Mahati Swara Sagar is the composer of the score and soundtrack. The first single "Baby O Baby" was released on 16 July 2021 by Aditya Music. The second single "Vennello Aadapilla" was released on 6 August 2021. The third single "La La La" was released on 6 September 2021. The last single "Shuru Karo" was released on 12 September 2021.

| No. | Title | Lyrics | Singer(s) | Length |
|---|---|---|---|---|
| 1. | "Baby O Baby" | Sreejo | Anurag Kulkarni | 4:17 |
| 2. | "Vennello Aadapilla" | Sreejo, Krishna Chaitanya | Sweekar Agasthi | 3:31 |
| 3. | "La La La" | Kasarla Shyam | Dhanunjay Seepana | 2:40 |
| 4. | "Shuru Karo" | Shreemani | L. V. Revanth | 3:51 |

== Release ==
In February 2021, the film's release date was announced as 11 June 2021. In August 2021, it was announced officially that the film would be skipping theatres due to the COVID-19 pandemic in India; instead it would have a direct-to-streaming release on Disney+ Hotstar. The film was released on 17 September 2021. In the United States, the film was released on Hotstar's corporate sibling Hulu as Hotstar ceased operations in the country.

== Reception ==
Neeshita Nyayapati of The Times of India gave Maestro a rating of 3 out of 5, calling it "a pulpy remake" and wrote that it "might not be the classic Ilairayaaja number it set out to be but it still remains as catchy as the latest peppy number. That makes it worth a watch". Writing for Firstpost, Sankeertana Varma opined that Maestro never pretends to be anything but a tamed version of its original, giving a rating of 3 out 5. Hindustan Times critic Haricharan Pudipeddi said that "Despite not making any effort to leave a lasting impression, it still works as a good-enough entertainer. The minor tweaks to suit Telugu sensibilities, helps Maestro stay true to the original to a large extent but the audience is spoon-fed a lot too."

Reviewing the performances, Sangeetha Devi Dundoo of The Hindu wrote, "Nithiin seems to have enjoyed being part of a story that stands out from mainstream Telugu films, and Nabha is at ease playing the girlfriend. It isn't a complicated part and she does well.
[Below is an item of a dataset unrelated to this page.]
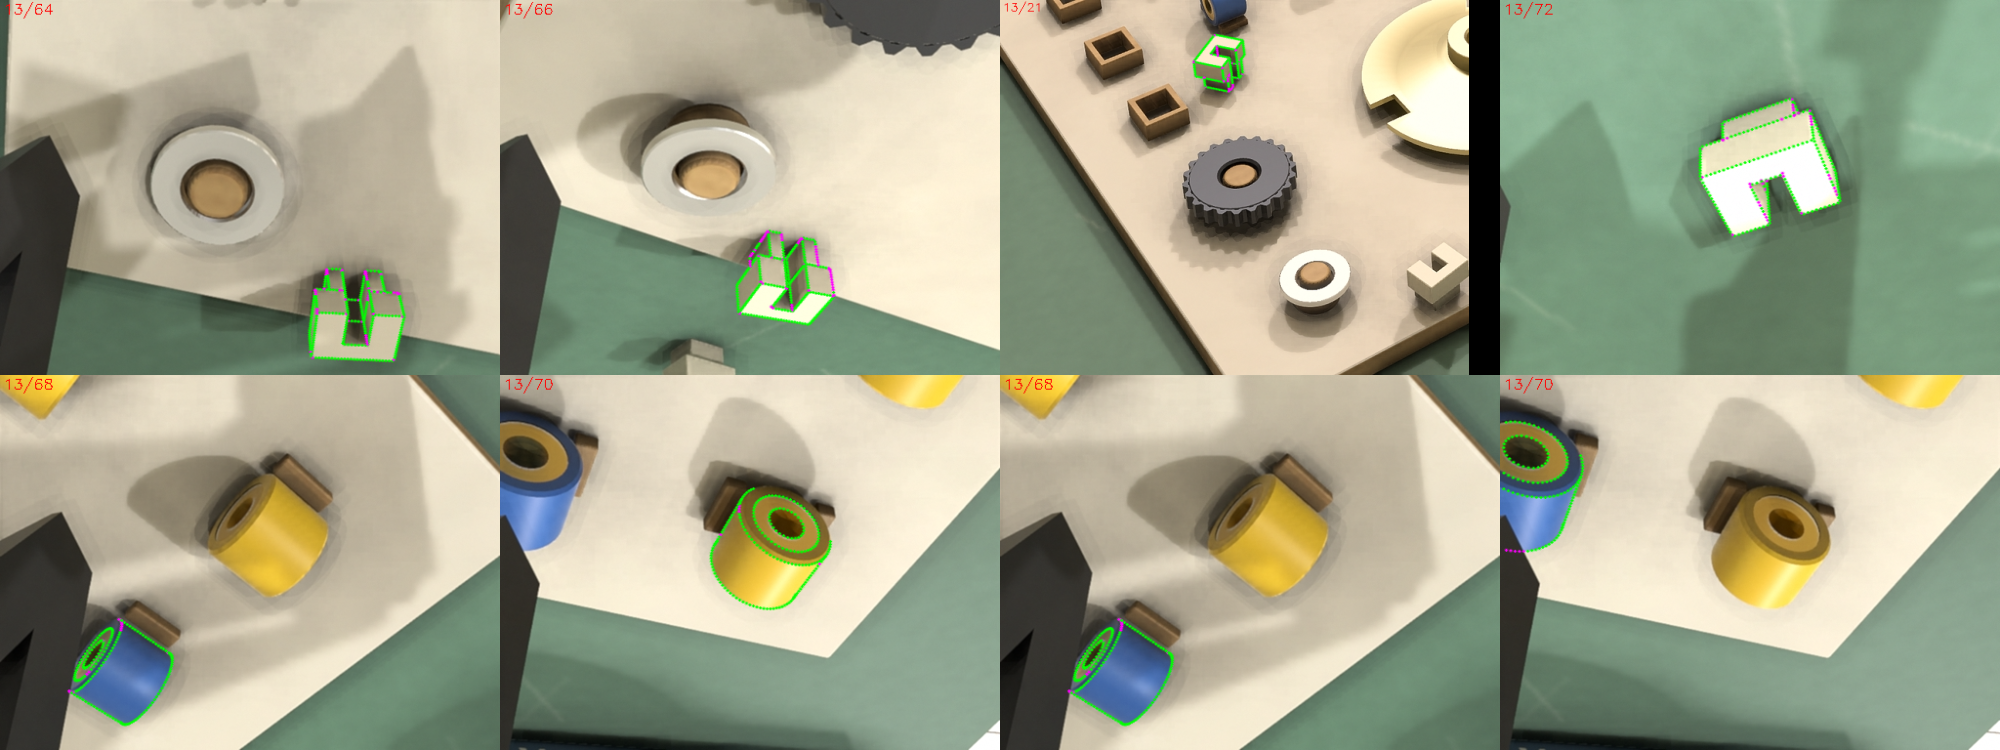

It is appreciable that Tamannaah has dubbed herself, but her laboured Telugu diction doesn't cut it. Alas, she is no Tabu." On the technical aspects, The News Minutes Balakrishna Ganeshan said that the music and Mahati Swara Sagar's background music did justice the film and Yuvraj's camera work "keeps the movie upbeat."

A critic of Eenadu praised the performances of Nithiin and Tamannaah, first-half screenplay and the production values while pointing out second-half screenplay negative as its drawback. Manoj Kumar R of The Indian Express called it an "unwitty remake", adding "Director Merlapaka Gandhi has turned the pulsating white-knuckled ride into a story of a damsel in distress. Nitthin-starrer has none of the moral ambiguity or smarts of Ayushmann Khurrana-Tabu original." Mukesh Manjunath of Film Companion wrote, "The lack of humor and its blandness makes the thrills seem milder because the audience is never distracted enough with humor."